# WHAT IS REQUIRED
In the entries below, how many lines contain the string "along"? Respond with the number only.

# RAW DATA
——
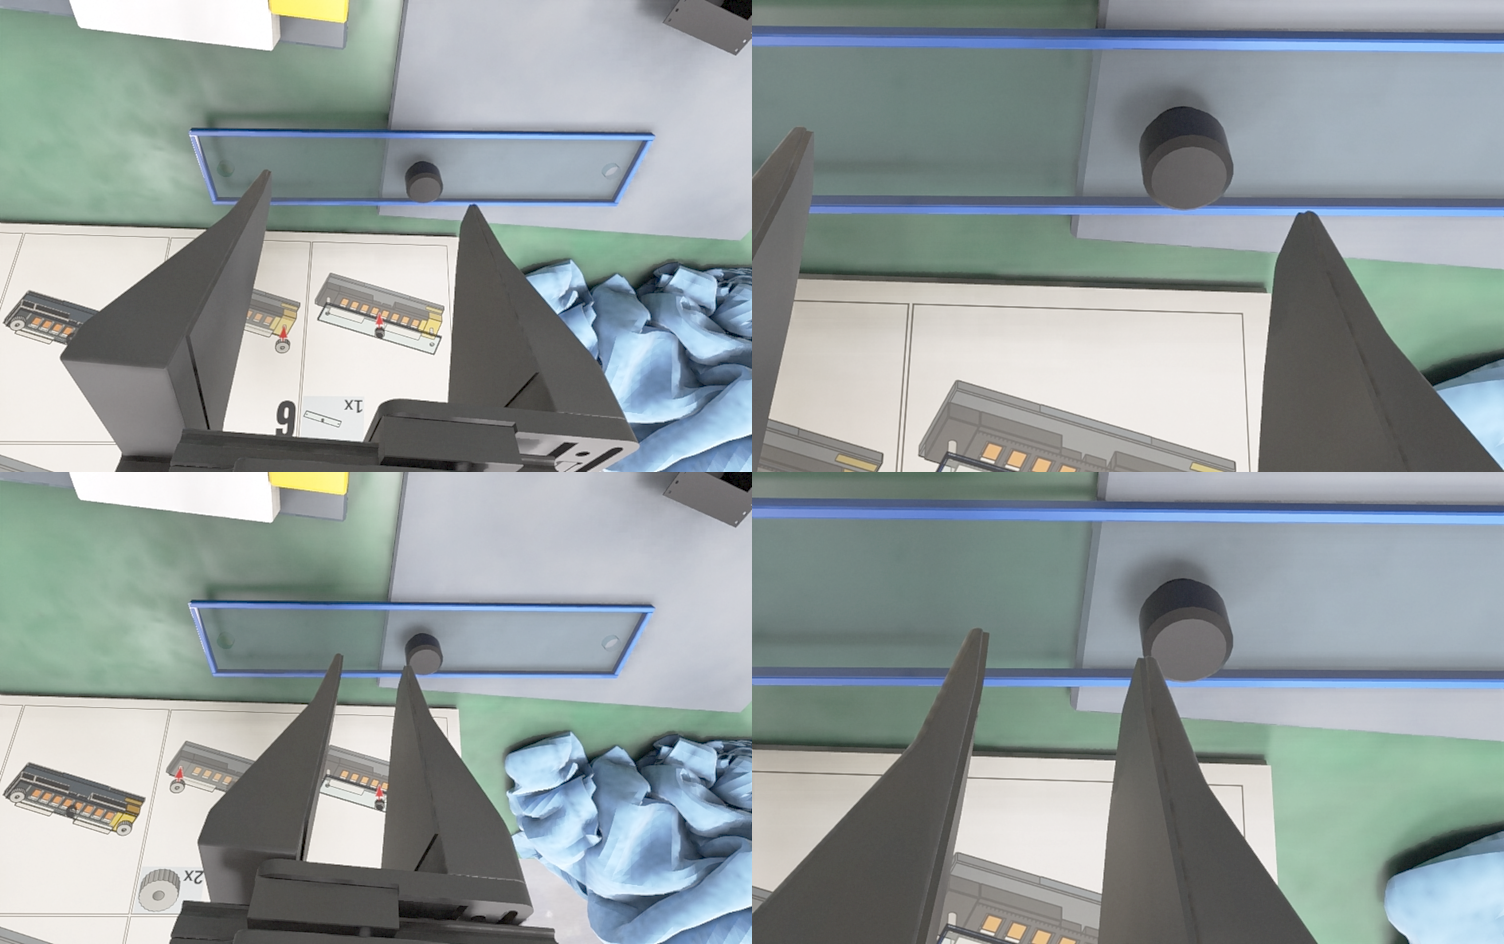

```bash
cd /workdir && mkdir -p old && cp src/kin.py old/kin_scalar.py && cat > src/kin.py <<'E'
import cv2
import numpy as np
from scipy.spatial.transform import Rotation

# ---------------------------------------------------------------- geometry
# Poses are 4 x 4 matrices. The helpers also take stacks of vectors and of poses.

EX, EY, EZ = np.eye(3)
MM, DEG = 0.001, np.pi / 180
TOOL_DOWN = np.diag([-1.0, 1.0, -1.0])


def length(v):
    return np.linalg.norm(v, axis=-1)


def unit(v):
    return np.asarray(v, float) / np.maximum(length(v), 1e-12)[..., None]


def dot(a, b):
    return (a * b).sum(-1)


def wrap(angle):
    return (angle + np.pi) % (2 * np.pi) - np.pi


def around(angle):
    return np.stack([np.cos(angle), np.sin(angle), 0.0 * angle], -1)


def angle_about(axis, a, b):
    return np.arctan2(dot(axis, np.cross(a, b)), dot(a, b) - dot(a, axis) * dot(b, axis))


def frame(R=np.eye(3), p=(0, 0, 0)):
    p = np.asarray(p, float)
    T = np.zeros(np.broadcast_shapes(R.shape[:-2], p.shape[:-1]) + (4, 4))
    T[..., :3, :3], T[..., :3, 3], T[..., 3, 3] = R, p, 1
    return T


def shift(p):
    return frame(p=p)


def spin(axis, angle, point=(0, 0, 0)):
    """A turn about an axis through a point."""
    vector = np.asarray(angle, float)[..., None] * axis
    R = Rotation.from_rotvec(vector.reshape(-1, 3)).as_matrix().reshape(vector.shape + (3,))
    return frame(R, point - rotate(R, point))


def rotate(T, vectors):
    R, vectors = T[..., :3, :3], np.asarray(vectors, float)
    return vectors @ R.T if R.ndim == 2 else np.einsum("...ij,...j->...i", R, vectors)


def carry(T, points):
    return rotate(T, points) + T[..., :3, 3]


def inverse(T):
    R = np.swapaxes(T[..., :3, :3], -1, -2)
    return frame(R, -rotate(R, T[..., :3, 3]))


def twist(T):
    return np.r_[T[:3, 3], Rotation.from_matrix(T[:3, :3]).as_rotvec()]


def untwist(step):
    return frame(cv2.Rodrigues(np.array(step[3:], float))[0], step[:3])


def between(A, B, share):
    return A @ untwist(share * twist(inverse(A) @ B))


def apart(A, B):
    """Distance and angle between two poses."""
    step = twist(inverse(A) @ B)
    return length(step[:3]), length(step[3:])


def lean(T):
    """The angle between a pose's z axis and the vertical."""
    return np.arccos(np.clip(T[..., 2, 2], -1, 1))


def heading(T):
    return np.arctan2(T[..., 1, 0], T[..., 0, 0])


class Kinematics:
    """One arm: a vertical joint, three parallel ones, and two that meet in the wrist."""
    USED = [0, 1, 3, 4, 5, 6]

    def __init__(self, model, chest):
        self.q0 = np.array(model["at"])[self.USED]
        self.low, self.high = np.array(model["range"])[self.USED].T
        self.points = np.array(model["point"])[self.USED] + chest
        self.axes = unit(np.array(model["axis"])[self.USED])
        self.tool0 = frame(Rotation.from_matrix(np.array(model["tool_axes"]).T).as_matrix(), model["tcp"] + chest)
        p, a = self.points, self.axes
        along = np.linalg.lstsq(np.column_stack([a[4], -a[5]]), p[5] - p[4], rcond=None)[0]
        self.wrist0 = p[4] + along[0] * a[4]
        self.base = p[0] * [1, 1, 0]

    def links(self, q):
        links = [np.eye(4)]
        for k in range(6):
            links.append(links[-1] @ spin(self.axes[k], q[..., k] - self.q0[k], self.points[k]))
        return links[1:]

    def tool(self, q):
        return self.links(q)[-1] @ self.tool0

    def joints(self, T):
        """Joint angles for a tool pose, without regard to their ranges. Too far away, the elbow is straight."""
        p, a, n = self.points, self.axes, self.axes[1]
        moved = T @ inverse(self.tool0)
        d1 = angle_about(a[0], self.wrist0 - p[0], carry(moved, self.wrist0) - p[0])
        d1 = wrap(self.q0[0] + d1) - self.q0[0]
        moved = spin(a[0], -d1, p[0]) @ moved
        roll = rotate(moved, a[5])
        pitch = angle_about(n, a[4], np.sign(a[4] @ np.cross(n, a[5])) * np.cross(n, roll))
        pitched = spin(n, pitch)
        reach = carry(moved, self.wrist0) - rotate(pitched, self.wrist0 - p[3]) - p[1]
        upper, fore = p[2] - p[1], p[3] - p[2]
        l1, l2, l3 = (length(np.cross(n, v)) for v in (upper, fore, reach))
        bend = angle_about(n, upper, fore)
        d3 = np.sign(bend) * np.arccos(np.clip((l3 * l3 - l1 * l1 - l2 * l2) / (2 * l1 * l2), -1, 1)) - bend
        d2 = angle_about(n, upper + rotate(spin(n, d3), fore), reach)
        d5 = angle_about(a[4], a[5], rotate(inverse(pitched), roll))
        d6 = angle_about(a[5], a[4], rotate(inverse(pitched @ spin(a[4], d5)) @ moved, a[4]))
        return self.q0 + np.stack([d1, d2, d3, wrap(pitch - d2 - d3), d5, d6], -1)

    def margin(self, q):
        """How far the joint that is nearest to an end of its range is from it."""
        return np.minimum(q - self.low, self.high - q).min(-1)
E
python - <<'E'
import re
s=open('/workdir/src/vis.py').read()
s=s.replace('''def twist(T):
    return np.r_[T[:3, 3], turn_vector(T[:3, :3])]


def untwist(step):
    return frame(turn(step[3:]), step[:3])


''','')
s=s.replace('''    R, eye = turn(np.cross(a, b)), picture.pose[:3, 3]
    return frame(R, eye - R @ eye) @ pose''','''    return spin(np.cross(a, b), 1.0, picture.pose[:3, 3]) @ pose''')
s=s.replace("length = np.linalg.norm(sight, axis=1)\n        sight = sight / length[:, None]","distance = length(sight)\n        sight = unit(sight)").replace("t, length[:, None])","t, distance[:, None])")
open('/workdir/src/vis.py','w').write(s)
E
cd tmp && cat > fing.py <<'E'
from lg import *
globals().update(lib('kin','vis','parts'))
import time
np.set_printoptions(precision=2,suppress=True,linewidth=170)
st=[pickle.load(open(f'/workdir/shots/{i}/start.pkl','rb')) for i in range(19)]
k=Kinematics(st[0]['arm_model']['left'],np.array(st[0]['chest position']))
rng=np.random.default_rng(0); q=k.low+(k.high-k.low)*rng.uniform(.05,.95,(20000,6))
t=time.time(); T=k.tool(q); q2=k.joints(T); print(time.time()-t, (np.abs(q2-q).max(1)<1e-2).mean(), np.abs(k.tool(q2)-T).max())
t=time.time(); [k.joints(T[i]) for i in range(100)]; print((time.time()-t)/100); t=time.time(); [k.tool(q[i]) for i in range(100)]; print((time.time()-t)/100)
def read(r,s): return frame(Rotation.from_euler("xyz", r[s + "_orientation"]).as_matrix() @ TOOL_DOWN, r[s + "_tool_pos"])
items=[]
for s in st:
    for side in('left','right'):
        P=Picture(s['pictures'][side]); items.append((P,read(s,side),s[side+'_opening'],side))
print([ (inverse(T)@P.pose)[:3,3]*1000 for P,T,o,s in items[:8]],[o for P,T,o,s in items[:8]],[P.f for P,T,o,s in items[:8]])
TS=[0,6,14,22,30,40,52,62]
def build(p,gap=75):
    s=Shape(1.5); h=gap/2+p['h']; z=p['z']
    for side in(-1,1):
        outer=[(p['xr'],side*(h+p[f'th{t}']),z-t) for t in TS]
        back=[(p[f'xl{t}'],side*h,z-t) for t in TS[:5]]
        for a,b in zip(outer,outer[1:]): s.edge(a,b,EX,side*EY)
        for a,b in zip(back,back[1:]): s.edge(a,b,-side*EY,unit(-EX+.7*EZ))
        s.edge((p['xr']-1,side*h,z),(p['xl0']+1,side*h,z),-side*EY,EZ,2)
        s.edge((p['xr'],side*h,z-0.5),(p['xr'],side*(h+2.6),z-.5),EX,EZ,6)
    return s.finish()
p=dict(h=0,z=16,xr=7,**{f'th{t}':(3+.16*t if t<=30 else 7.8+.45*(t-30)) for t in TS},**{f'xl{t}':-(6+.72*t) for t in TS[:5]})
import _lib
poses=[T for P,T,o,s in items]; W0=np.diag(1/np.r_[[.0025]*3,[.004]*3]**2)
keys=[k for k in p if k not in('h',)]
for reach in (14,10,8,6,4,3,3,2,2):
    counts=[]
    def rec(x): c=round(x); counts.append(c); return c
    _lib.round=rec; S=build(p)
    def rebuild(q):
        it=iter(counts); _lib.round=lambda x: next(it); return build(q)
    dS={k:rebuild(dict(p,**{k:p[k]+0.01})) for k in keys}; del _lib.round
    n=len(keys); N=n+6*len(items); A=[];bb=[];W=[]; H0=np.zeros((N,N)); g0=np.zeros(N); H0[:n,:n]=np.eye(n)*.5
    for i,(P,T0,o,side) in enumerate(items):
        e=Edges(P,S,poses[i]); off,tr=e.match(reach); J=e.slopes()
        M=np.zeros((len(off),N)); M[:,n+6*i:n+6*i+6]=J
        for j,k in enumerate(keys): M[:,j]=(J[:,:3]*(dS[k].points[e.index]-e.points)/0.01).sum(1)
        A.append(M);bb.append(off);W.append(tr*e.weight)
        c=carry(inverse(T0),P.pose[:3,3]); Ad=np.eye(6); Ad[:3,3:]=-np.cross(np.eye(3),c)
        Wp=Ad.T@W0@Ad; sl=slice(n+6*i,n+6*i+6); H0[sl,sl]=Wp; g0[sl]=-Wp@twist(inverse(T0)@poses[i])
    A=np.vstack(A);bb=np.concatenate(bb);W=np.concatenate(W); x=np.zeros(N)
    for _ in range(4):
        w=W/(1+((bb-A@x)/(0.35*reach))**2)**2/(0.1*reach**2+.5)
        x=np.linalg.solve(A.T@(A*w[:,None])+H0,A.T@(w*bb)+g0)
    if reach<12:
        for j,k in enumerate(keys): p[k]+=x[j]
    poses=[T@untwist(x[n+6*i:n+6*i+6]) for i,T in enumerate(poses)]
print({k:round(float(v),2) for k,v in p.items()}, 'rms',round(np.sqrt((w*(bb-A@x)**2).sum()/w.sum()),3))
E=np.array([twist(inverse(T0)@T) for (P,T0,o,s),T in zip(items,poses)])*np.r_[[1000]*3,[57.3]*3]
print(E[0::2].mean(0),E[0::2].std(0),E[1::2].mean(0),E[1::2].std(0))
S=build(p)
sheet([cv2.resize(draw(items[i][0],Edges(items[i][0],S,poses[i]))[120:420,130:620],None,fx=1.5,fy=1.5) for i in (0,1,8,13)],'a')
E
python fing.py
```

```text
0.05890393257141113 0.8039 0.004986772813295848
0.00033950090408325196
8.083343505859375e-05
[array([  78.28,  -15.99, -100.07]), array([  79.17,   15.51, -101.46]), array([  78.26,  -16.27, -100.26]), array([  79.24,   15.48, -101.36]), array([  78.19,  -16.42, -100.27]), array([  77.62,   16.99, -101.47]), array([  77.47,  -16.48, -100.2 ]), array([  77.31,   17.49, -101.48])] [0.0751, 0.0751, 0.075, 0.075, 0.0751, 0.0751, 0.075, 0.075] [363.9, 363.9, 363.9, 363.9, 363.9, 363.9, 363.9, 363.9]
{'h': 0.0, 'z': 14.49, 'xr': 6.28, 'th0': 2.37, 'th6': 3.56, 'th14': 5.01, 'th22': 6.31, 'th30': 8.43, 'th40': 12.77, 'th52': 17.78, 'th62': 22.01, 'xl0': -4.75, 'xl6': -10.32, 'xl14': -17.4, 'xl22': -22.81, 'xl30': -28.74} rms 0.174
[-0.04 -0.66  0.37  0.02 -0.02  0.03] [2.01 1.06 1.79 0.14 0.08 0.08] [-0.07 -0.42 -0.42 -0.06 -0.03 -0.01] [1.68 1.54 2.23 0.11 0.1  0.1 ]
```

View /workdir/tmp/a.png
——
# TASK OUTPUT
2